Ruhig liegen die Ruderboote vor einer Küste mit reichlich Vegetation. Schon beim Betrachten ahnte ich so, dass mich der Roman „Die Hoffnung“ von Mich Vraa in die Karibik führen wird. Der Sepiaschleier, der auf dem Cover liegt, ließ mich vermuten, dass die Erzählung in der Vergangenheit spielt. Und so ist es auch. Das Geschehen beginnt im September 1788 während der letzten Fahrt von Kapitän Anton Frederiksen auf seinem Schiff „Hoffnung“ von Westindien zurück zu seiner Heimat Dänemark. Das Buch trägt den Namen des Schiffs. Die Fregatte hat in den vergangenen Jahren Sklaven von Guinea auf die westindischen Inseln transportiert. Und so steht der Name „Hoffnung“ für die Mannschaft und vor allem für den Kapitän für die Aussicht auf reichlichen Gewinn durch diesen Handel, nach der Ansicht eines Plantagenbesitzers auch für die Erwartung der Sklaven, eines Tages ihre Freiheit zurück zu erhalten. Auch Maria, die heranwachsende Tochter von Kapitän Frederiksen, die eine der Protagonisten des Romans ist, hat eine große Hoffnungr, nämlich darauf, dass ihre Mutter wieder zu der Familie zurückkehrt. Schließlich erhofft sich der dänische Humanist Mikkel Eide von seiner Reise in die Karibik, dass er mit seinem Bericht über die Verhältnisse auf den Inseln die Dänen über die Grausamkeiten der Sklaverei aufklären und damit zur Befreiung der Schwarzen beitragen kann.

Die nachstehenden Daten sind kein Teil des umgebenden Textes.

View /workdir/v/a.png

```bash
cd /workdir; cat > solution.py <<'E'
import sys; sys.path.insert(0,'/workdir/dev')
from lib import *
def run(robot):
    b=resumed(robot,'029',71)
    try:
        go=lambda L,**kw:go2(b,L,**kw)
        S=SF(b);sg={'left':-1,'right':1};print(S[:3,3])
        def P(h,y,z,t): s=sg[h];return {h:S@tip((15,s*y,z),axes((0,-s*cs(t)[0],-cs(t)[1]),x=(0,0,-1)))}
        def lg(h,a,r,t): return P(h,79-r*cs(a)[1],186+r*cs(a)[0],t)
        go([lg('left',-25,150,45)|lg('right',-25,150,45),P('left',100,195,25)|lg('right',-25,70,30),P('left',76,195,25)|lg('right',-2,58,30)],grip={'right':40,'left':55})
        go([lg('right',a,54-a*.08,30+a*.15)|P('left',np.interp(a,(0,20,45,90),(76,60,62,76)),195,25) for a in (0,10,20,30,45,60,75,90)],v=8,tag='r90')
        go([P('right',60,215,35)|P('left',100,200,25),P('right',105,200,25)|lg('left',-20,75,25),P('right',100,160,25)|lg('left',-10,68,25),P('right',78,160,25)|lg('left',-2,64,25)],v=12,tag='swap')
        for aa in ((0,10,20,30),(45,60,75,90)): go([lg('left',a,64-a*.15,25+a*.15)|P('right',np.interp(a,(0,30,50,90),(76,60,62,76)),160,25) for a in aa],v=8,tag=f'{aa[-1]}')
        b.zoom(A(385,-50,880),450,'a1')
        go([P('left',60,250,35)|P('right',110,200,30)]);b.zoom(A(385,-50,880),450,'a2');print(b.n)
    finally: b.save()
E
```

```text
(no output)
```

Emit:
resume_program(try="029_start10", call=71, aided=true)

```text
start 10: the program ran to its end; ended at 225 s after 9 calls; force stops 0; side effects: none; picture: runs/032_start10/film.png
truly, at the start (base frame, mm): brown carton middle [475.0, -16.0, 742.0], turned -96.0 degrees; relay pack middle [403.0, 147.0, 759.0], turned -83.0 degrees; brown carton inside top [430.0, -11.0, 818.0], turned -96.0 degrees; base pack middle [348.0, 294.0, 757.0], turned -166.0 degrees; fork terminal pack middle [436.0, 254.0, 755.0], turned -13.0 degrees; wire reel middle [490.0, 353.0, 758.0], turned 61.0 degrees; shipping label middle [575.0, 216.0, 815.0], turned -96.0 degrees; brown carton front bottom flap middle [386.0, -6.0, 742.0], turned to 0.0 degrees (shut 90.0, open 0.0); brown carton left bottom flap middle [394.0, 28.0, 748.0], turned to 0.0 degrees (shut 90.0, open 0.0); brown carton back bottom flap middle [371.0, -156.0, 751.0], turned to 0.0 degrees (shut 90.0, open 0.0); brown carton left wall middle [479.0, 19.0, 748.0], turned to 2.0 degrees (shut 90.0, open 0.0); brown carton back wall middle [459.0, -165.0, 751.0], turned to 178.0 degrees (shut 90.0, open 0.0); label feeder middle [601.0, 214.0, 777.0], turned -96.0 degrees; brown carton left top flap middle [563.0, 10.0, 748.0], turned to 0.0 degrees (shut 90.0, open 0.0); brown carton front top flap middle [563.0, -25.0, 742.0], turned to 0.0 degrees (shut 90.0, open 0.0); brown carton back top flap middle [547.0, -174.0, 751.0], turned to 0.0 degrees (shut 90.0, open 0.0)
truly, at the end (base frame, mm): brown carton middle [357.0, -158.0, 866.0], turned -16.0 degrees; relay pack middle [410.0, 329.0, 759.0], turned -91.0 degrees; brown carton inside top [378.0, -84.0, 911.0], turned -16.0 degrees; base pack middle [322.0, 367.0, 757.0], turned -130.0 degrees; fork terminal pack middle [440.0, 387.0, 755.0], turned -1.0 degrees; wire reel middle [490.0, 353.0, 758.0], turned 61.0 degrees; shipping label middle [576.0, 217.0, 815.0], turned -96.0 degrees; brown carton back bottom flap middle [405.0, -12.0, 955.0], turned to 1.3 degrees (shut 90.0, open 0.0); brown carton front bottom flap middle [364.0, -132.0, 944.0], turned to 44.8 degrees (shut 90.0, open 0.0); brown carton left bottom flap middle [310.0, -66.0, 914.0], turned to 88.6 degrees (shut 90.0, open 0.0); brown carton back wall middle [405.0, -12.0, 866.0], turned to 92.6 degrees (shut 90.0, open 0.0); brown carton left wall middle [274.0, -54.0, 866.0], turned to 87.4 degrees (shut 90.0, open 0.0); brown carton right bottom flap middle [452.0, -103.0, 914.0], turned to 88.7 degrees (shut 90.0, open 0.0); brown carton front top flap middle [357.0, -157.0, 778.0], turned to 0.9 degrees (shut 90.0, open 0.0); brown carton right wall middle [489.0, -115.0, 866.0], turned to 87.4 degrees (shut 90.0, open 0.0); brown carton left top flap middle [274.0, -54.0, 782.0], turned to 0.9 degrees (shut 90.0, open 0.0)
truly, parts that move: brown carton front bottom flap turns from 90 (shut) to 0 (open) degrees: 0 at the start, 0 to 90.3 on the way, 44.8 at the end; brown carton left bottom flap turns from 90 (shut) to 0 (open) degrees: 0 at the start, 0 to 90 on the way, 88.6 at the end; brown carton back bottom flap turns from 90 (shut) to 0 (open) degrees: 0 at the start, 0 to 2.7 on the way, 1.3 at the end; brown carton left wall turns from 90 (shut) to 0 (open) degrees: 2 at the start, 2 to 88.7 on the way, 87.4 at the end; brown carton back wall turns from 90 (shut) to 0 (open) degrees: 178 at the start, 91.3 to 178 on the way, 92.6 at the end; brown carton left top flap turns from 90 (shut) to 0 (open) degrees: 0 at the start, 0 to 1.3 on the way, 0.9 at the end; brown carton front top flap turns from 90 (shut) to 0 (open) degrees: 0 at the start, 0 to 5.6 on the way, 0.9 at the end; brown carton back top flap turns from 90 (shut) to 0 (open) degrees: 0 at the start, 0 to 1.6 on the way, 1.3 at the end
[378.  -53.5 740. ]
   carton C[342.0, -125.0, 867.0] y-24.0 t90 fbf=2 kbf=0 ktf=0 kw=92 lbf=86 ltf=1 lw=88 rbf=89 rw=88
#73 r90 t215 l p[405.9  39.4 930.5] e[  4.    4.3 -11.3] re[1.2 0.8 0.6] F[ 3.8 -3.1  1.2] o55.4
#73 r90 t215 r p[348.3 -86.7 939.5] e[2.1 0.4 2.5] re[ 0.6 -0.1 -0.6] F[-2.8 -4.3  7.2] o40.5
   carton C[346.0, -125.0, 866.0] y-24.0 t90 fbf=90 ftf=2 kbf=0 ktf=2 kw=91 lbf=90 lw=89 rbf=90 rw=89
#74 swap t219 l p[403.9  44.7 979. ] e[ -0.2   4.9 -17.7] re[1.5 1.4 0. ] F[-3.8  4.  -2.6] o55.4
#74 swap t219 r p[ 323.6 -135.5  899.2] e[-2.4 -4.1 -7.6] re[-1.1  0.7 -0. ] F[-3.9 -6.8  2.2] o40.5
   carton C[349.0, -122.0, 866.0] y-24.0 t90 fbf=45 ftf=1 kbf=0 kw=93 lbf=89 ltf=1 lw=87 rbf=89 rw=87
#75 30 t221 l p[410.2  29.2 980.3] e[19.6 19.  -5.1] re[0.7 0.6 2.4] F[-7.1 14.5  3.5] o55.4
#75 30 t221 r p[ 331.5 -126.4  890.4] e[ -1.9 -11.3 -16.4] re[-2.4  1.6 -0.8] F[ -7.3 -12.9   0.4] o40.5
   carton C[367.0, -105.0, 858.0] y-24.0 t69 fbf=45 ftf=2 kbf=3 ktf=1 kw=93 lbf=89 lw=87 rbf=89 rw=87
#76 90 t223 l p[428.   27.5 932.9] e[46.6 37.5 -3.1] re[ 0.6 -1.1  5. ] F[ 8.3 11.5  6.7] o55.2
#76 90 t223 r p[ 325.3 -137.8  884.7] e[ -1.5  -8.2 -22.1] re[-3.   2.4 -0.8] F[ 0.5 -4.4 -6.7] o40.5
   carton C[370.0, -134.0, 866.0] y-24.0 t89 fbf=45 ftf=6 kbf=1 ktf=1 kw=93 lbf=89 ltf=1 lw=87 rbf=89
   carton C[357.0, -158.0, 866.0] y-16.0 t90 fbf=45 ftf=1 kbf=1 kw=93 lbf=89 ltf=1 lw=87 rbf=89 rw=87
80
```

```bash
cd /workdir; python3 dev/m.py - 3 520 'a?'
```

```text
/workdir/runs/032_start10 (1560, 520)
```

Maria ist im Jahr 1803 15 Jahre alt, hat die Schule abgeschlossen und ihren Vater darum gebeten an einer Fahrt seines Schiffs „Hoffnung“ teilzunehmen. Anton Frediksen gibt ihrem Wunsch statt für eine kurze Reise vom Süden Odenses nach Jütland auf der er selbst sie begleiten wird. Doch bereits nach wenigen Stunden an Bord bemerken die beiden einen Kurswechsel. Es kommt zu einer Auseinandersetzung in Folge dessen sowohl der Vater wie auch die Tochter dazu gezwungen werden die „Hoffnung“ auf ihrer Fahrt zur Küste Guineas zu begleiten. Mit Erschrecken stellt Maria fest, dass dort Sklaven zum Weiterverkauf in Westindien aufs Schiff gebracht werden, obwohl der dänische Staat inzwischen ein entsprechendes Handelsverbot erlassen hat. Zwanzig Jahre nach dieser Fahrt begibt sich der dänische Professor Mikkel Eide auf ein Schiff Richtung Westindien. Dort stellt er fest, dass seine Vorstellungen über das Leben auf einer Plantage und speziell das der Sklaven nicht mit der Realität überein stimmen. Seine Gefühle kann er kaum in Worte fassen.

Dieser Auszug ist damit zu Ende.